Mass density slope of elliptical galaxies from strong lensing and resolved stellar kinematics

We discuss constraints on the mass density distribution (parametrized as rho alpha r(-gamma)) in early-type galaxies provided by strong lensing and stellar kinematics data. The constraints come from mass measurements at two 'pinch' radii. One 'pinch' radius r(1) = 2.2R(Einst) is defined such that the Einstein (i.e. aperture) mass can be converted into the spherical mass almost independently of the mass-model. Another 'pinch' radius r(2) = R-opt is chosen so that the dynamical mass, derived from the line-of-sight velocity dispersion, is least sensitive to the anisotropy of stellar orbits. We verified the performance of this approach on a sample of simulated elliptical galaxies and on a sample of 15 SLACS lens galaxies at 0.01 <= z <= 0.35, which have already been analysed in Barnabe et al. by the self-consistent joint lensing and kinematic code.

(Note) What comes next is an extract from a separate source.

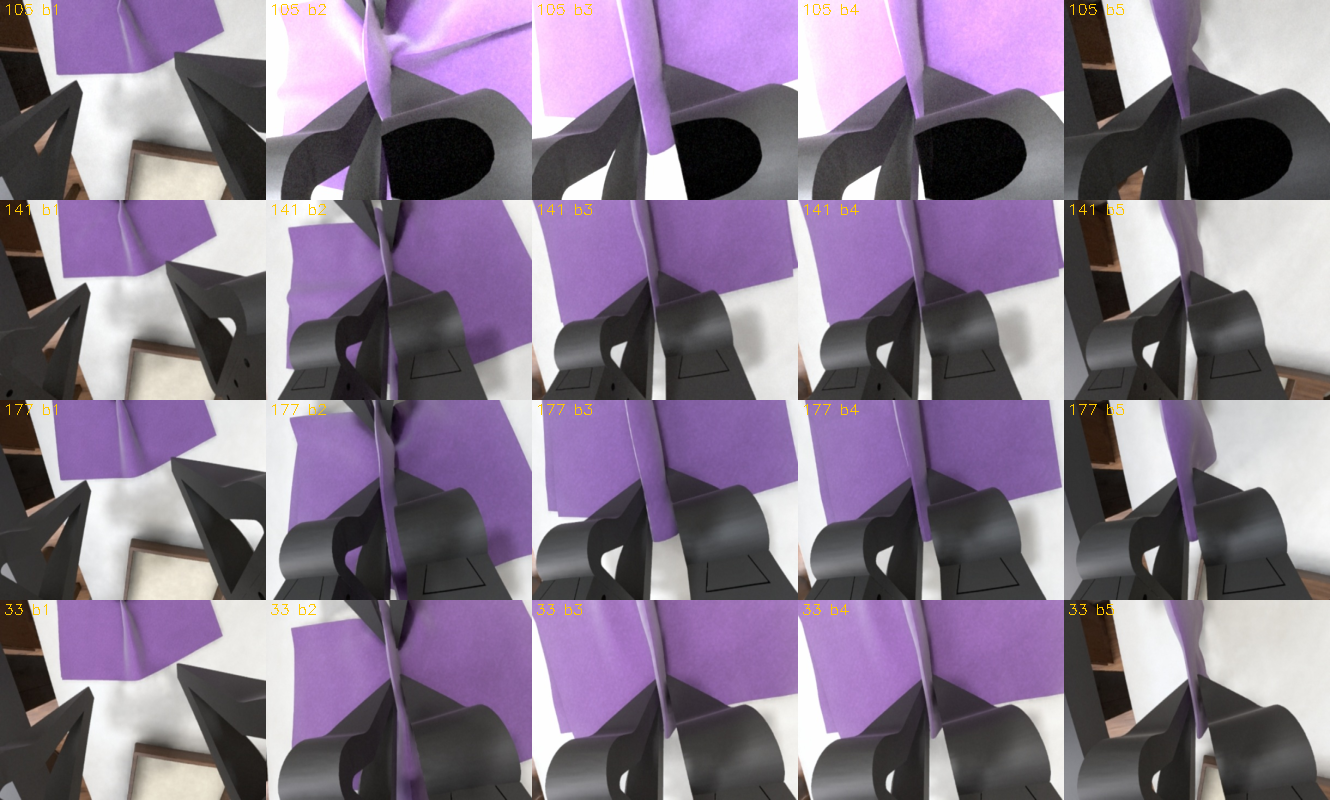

For massive simulated galaxies, the density slope gamma is recovered with an accuracy of similar to 13 per cent, unless r(1) and r(2) happen to be close to each other. For SLACS galaxies, we found good overall agreement with the results of Barnabe et al. with a sample-averaged slope gamma = 2.1 +/- 0.05. Although the two-pinch-radii approach has larger statistical uncertainties, it is much simpler and uses only few arithmetic operations with directly observable quantities.